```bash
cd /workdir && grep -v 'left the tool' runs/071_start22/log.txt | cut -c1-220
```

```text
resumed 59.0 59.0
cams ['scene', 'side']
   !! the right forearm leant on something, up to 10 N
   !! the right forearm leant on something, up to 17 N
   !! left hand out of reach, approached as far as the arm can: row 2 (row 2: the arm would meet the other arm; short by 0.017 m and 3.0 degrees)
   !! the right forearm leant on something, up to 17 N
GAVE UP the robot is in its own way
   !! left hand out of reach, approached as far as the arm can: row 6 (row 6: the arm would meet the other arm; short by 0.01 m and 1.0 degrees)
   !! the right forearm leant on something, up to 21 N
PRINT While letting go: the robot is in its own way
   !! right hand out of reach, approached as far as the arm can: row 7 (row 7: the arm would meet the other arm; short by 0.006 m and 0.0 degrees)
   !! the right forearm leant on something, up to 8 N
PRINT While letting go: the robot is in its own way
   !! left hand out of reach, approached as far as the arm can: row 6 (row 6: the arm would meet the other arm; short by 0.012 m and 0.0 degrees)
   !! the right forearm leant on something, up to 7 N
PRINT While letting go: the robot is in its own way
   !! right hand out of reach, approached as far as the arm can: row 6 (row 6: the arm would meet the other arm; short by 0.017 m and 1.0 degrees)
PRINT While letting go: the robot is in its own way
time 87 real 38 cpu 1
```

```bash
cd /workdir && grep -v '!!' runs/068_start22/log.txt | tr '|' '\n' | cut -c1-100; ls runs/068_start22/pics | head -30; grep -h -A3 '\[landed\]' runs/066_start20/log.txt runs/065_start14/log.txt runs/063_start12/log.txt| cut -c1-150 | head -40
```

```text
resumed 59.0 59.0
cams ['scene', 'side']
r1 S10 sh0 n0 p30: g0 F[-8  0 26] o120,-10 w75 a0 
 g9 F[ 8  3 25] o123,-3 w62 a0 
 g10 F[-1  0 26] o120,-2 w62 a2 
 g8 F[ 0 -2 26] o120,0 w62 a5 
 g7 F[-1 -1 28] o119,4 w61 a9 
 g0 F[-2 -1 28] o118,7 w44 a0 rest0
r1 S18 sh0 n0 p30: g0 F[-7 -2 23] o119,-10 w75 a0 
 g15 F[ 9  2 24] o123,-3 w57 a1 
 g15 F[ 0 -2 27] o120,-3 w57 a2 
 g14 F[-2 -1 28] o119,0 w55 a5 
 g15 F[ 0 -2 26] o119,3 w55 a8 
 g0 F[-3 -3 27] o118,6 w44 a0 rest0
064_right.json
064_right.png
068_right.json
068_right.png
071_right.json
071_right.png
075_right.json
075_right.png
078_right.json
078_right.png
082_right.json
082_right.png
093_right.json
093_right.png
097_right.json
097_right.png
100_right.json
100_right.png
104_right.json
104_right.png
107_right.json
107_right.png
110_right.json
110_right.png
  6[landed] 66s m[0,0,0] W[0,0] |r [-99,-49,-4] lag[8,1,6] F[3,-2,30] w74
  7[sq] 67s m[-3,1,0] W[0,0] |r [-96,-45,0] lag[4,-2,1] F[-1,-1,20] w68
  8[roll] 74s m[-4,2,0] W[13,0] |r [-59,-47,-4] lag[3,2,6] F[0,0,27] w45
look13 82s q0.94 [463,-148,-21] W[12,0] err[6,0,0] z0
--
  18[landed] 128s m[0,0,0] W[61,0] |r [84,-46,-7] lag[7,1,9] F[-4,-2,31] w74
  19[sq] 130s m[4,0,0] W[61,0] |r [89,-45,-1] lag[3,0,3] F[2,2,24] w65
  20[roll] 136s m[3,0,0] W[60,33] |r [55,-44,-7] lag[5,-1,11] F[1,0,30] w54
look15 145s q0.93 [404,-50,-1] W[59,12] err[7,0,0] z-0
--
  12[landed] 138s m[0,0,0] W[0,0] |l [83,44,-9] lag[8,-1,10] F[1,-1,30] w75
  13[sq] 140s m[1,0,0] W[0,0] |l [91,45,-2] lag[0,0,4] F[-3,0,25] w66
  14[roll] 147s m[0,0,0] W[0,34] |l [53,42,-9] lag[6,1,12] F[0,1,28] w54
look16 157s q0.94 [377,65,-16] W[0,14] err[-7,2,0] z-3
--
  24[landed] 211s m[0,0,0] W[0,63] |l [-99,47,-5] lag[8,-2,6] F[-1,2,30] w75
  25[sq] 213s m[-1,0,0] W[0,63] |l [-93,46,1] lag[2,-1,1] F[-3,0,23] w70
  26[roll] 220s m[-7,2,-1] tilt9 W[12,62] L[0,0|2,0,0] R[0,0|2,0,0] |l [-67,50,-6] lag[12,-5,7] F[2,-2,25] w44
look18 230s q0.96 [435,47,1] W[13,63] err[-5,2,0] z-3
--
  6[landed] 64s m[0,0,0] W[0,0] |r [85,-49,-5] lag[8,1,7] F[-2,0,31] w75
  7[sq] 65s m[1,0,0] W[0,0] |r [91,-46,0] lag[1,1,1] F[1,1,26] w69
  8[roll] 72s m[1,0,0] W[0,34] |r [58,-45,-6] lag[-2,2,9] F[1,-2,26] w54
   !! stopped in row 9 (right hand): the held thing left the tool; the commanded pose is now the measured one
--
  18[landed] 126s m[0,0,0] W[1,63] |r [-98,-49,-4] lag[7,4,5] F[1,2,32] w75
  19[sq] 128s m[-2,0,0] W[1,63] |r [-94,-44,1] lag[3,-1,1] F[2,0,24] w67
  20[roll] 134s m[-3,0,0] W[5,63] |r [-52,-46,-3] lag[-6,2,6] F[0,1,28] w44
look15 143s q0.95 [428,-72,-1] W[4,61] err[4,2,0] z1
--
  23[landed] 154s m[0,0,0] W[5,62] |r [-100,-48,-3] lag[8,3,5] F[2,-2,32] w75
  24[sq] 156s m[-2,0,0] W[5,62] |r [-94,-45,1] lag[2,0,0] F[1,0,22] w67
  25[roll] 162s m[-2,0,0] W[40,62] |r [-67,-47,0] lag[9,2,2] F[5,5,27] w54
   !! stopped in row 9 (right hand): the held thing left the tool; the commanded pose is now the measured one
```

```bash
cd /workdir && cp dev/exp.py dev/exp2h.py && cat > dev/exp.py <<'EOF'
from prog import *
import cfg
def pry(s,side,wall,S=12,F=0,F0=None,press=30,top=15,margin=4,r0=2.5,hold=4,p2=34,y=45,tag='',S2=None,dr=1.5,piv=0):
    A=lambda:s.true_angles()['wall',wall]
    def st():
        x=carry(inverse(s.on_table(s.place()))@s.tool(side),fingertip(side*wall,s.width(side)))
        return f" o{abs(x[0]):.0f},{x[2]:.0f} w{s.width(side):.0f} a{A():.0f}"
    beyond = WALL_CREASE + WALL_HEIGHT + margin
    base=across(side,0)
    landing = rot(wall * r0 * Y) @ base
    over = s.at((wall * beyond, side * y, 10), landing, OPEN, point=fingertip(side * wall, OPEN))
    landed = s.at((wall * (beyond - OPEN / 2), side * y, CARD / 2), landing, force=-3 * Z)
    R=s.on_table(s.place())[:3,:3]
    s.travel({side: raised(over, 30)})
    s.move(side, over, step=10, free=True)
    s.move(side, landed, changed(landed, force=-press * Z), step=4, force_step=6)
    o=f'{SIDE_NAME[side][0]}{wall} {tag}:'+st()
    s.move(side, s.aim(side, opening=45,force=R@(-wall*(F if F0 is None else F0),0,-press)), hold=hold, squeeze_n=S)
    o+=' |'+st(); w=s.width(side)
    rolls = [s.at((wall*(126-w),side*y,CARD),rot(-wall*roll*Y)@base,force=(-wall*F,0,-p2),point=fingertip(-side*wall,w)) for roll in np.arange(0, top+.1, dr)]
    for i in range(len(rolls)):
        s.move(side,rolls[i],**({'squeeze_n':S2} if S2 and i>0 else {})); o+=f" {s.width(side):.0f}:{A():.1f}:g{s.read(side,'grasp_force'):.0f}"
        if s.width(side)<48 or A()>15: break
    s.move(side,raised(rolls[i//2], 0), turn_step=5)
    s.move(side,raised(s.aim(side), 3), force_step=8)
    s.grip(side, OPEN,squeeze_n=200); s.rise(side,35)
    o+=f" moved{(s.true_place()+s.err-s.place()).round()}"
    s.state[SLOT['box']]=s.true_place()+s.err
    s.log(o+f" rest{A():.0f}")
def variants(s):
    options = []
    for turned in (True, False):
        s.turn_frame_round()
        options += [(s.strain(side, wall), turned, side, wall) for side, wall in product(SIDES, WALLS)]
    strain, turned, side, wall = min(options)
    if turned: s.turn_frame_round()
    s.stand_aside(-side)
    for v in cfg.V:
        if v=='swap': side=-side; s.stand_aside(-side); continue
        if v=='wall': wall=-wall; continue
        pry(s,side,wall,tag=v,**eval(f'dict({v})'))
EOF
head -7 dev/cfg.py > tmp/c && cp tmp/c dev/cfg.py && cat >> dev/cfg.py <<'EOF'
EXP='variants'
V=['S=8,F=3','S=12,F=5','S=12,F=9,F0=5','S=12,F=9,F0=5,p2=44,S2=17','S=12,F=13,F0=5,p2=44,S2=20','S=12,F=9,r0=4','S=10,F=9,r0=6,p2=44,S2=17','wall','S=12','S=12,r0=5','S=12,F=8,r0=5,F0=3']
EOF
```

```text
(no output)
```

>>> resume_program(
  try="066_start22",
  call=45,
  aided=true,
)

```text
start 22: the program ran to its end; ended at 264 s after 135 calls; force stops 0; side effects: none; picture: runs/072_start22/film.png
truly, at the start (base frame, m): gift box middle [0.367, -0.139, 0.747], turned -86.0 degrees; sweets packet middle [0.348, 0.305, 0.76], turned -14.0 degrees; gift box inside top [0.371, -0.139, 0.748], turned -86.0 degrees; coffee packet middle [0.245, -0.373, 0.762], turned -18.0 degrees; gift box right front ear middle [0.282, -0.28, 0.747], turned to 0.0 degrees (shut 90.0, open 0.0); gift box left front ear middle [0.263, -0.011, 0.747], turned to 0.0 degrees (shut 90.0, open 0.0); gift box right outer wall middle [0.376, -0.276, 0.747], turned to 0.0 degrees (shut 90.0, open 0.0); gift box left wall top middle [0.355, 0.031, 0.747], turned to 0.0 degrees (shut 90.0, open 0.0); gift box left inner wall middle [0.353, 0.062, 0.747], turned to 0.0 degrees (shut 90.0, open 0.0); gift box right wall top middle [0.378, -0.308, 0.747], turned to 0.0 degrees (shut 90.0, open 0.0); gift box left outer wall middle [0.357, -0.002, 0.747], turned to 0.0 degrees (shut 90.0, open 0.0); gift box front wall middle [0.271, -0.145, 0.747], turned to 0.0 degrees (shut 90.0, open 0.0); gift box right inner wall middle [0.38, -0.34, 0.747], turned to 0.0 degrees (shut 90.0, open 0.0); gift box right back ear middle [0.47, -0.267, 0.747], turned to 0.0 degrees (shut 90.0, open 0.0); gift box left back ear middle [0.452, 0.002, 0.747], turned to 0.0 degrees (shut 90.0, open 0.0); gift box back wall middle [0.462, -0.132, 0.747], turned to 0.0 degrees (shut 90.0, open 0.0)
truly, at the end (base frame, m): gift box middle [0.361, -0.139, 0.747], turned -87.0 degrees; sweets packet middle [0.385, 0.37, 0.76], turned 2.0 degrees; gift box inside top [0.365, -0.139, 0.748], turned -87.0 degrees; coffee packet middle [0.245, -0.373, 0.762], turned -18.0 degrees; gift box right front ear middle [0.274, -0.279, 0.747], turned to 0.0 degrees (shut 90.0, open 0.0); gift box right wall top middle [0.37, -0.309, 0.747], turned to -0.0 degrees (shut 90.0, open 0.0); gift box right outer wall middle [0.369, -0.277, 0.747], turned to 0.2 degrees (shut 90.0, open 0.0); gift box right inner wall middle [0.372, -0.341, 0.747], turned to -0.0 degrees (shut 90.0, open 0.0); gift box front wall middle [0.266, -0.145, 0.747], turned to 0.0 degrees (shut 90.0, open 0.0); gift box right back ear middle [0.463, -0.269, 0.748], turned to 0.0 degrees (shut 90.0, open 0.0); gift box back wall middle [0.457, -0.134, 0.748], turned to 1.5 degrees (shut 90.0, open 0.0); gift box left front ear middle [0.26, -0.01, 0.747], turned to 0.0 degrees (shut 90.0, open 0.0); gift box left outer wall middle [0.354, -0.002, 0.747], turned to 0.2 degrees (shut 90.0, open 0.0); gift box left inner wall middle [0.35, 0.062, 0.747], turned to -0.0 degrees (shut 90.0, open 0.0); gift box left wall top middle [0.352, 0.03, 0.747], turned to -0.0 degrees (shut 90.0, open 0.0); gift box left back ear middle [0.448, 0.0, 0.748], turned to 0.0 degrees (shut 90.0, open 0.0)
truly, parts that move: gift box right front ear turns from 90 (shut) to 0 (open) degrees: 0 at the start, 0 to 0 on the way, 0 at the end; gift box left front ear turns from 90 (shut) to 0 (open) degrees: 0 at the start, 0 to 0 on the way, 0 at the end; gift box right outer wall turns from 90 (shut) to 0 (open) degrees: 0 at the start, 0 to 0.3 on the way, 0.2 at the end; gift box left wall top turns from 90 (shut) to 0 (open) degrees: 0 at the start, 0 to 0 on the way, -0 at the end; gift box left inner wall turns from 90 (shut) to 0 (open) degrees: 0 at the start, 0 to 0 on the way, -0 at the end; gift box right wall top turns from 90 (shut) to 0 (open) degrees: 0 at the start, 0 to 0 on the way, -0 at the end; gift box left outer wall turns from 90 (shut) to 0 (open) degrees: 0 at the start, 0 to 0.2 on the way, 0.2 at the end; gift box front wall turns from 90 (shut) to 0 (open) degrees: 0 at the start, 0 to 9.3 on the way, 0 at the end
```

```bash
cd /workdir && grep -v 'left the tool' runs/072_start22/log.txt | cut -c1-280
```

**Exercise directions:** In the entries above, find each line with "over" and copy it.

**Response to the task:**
    over = s.at((wall * beyond, side * y, 10), landing, OPEN, point=fingertip(side * wall, OPEN))
    s.travel({side: raised(over, 30)})
    s.move(side, over, step=10, free=True)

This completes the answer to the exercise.